When was the last time you looked at Facebook or Instagram and assumed from the pictures there that person was having the time of her/his life, while not knowing their reality?

And have you ever received a text message and thought you knew exactly what it was saying, only to find out that the sender’s intention was quite different?

We are thinking and thinking… What is she doing? What is he doing? What about this? What if?… Every human can think a lot and this may cause worry, fear, and anxiety. From there, we start to create the assumptions and the drama yet we don’t always know where it started.

Yes, we often can assume a lot of information based on our own interpretations, beliefs, moods, or values.

A client of mine was working on managing his relationship with food, but was faced with his mother having given him a “CARE package” after Thanksgiving, with a complete pumpkin pie being the main event along with many other goodies. We had a heartfelt discussion of what food means to my client – and his perception of what it might mean to his mother.

He was afraid to tell her that he would rather not have such a large amount of food all at once, because he thought his mother would feel deeply hurt and not loved.

After looking at the situation together, my client and I agreed he would be open and have a heart-to-heart discussion with his mother. He understood that speaking clearly and openly, instead of making assumptions, would lead to a better result and a closer relationship.

In this and many other life situations, imagine instead of just being in your head, speaking openly and looking and gaining for mutual clarification while getting what you really need. How freeing that is!

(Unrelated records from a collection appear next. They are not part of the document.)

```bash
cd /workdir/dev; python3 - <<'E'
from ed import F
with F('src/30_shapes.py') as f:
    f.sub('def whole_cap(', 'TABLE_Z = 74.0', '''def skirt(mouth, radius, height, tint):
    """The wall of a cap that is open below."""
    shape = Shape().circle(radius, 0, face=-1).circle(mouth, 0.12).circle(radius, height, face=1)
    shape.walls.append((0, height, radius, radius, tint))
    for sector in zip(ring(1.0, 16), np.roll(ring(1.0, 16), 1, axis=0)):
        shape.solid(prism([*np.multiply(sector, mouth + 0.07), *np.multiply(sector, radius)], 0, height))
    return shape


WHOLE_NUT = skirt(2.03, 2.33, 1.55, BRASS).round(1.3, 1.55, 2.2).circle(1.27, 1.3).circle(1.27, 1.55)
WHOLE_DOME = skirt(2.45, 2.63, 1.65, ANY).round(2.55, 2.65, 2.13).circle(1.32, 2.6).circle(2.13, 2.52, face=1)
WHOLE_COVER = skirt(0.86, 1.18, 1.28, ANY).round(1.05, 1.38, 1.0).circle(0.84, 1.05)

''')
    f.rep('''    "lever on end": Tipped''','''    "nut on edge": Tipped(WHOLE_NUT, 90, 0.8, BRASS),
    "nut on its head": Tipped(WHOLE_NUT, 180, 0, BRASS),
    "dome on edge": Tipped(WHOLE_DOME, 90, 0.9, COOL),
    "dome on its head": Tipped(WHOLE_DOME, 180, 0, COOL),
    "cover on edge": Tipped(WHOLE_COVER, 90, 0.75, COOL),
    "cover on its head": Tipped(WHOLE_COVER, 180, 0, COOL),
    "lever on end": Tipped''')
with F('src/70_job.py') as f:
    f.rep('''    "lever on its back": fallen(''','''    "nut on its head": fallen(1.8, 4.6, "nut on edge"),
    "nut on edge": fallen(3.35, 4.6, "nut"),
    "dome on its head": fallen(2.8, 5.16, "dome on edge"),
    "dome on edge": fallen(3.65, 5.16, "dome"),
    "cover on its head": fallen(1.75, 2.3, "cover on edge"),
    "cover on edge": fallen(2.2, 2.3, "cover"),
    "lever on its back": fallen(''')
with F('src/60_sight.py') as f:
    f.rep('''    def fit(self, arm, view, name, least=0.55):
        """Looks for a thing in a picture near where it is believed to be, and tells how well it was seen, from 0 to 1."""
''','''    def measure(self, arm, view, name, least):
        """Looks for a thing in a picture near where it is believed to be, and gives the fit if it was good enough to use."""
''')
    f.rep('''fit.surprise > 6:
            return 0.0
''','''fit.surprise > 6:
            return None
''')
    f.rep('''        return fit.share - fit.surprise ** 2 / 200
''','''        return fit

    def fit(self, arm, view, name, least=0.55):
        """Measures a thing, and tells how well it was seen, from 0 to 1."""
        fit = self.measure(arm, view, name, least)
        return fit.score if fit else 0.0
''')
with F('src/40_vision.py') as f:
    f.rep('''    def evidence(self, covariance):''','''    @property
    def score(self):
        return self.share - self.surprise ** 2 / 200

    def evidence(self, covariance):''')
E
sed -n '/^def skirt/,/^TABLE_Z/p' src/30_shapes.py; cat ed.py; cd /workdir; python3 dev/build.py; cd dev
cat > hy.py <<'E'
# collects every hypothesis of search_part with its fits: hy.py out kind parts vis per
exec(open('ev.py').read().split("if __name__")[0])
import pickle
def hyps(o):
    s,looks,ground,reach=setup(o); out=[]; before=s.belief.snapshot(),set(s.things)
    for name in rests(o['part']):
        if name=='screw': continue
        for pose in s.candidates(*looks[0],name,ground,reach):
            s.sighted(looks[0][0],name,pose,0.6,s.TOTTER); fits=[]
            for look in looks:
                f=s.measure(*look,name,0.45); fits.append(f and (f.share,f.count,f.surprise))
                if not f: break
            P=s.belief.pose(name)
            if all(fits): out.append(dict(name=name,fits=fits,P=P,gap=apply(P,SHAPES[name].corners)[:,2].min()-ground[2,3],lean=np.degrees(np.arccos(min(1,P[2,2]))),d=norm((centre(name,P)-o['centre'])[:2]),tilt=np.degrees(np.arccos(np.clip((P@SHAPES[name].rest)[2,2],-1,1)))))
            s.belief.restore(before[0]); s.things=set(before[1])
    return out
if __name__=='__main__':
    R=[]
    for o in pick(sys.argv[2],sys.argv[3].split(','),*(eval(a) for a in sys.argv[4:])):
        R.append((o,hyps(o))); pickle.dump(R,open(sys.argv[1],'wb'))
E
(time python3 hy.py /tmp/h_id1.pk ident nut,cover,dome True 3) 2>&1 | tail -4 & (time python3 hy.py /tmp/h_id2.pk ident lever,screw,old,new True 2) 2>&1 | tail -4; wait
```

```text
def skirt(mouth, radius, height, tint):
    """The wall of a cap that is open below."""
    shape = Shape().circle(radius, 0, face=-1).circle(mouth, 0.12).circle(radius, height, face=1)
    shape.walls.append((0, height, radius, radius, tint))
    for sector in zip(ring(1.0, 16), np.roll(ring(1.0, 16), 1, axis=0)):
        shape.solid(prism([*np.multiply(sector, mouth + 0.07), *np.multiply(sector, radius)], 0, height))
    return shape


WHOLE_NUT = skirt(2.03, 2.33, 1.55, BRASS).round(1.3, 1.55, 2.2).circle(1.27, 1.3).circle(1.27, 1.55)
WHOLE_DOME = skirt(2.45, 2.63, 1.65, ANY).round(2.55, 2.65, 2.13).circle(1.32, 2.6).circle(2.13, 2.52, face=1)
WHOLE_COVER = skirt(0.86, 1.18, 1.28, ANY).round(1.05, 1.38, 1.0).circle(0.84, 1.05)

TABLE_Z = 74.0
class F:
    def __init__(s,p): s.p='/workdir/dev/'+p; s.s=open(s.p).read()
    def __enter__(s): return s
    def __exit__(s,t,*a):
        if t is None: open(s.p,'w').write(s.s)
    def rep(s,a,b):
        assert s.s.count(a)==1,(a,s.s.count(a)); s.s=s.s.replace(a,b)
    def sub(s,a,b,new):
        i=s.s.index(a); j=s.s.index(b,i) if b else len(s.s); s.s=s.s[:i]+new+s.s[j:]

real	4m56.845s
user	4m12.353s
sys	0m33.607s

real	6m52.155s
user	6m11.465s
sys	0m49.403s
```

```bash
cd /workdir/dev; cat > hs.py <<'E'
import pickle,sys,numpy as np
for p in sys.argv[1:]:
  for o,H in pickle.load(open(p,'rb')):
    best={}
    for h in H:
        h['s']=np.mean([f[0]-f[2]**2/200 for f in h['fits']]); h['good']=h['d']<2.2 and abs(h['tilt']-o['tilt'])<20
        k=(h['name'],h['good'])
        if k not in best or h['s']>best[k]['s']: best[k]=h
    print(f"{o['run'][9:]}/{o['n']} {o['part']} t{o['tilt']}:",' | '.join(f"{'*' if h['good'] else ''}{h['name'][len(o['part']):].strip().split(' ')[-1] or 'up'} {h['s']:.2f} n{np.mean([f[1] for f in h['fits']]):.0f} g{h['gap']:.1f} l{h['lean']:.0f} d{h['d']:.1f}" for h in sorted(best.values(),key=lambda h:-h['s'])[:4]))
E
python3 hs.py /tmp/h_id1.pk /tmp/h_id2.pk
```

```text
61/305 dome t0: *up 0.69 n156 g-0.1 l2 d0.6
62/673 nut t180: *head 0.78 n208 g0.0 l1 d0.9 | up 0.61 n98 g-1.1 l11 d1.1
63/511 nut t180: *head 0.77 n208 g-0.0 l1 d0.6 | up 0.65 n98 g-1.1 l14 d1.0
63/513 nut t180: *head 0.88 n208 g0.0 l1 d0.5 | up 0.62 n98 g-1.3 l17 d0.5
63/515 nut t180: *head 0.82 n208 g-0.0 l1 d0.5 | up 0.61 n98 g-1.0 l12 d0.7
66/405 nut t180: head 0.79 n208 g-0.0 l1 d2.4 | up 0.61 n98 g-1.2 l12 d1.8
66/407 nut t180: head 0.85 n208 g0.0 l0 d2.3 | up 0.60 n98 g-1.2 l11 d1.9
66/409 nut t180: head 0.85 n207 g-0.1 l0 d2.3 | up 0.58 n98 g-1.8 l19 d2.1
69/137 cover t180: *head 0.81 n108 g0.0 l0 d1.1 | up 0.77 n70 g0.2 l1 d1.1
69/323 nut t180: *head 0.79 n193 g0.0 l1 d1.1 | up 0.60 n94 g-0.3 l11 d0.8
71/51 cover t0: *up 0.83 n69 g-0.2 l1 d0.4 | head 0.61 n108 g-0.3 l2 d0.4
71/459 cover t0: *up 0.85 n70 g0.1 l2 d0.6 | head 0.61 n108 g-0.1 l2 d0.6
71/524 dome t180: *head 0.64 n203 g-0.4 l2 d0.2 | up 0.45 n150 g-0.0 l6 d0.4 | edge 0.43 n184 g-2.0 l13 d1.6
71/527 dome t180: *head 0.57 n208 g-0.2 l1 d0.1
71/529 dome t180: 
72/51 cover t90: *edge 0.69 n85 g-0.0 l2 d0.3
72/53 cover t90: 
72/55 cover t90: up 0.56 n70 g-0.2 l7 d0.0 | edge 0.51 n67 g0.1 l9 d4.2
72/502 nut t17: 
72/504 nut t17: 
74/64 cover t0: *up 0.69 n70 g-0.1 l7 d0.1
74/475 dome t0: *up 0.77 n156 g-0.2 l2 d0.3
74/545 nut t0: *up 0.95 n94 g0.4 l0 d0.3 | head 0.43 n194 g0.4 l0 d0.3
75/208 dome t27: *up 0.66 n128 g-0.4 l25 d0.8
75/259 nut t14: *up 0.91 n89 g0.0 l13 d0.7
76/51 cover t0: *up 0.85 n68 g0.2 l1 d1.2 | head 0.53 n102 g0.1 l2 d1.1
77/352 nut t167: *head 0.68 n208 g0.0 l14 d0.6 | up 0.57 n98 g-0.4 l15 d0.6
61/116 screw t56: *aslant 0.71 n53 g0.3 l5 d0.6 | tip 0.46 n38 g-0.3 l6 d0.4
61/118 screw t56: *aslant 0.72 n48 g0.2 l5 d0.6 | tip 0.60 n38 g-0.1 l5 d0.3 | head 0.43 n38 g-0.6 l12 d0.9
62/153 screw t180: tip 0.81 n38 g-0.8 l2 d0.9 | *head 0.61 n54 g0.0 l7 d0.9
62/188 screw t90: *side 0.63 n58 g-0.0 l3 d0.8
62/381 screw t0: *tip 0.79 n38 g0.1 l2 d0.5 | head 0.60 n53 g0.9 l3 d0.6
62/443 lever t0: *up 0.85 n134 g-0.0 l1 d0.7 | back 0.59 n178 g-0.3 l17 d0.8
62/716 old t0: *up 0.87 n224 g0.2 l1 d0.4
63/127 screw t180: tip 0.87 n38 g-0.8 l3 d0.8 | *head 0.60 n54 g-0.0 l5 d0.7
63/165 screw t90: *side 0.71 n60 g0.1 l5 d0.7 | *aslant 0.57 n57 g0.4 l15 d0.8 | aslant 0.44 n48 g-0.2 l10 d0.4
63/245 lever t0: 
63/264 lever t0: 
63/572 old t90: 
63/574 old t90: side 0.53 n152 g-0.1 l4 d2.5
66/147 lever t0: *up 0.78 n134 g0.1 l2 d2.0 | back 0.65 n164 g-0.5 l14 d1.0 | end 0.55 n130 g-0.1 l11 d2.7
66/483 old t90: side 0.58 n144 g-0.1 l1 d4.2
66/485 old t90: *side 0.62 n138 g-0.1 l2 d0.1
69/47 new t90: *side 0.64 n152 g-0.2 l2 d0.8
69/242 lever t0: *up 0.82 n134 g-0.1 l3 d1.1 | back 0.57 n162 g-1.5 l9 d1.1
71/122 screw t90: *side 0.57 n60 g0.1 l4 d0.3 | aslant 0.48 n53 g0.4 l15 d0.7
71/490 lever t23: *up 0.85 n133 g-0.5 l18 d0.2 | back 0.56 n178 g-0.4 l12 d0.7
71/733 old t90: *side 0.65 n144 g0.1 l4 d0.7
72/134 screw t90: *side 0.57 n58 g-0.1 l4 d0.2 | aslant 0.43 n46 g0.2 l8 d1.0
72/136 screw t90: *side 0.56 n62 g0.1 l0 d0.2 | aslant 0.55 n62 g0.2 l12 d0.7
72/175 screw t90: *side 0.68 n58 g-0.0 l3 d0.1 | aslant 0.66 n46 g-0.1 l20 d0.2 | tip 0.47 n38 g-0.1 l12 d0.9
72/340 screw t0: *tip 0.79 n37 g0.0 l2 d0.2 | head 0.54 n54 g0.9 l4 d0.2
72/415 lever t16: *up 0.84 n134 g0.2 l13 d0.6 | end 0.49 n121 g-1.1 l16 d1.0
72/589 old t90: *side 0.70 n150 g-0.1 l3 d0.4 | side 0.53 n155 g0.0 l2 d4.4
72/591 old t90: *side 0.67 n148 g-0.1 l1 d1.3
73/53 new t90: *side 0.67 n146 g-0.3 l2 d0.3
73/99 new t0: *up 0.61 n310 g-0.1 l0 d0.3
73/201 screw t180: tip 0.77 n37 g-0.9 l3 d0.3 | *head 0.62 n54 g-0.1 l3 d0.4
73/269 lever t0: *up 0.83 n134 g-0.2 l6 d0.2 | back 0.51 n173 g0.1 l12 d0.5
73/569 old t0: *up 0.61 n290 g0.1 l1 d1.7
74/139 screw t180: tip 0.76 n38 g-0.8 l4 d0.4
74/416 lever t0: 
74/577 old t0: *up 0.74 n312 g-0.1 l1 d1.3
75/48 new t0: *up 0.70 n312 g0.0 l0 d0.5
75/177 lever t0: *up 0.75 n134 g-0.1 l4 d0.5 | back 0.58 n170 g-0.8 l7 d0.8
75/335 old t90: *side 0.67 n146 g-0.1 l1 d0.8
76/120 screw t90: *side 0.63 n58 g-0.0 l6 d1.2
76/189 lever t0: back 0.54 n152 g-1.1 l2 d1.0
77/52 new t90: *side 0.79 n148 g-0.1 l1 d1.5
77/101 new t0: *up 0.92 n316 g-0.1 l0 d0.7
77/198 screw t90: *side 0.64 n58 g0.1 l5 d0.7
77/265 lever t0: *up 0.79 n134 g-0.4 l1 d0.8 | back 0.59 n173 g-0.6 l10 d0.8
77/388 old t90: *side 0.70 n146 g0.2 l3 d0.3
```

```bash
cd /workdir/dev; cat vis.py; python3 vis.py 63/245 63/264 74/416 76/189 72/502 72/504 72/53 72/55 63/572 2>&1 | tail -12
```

Perhaps at times initiating such open conversations may not feel safe but I assure you, you can start with small steps, and you will see how this can transform your life. Here are some suggestions that can help:

  • Find out more information about the situation
  • Don’t expect anyone to read your mind
  • Know that you are also not a mind reader
  • Communicate clearly, openly, and honestly
  • Ask for what you want and need

During your interactions with people this holiday season, be aware of your own thinking. You can truly enjoy not making assumptions, and you will experience the positive results that you create. Of course this principle is not only for the holidays; it applies to your whole life. Honest and open relationships are what make our lives meaningful, and filled with love.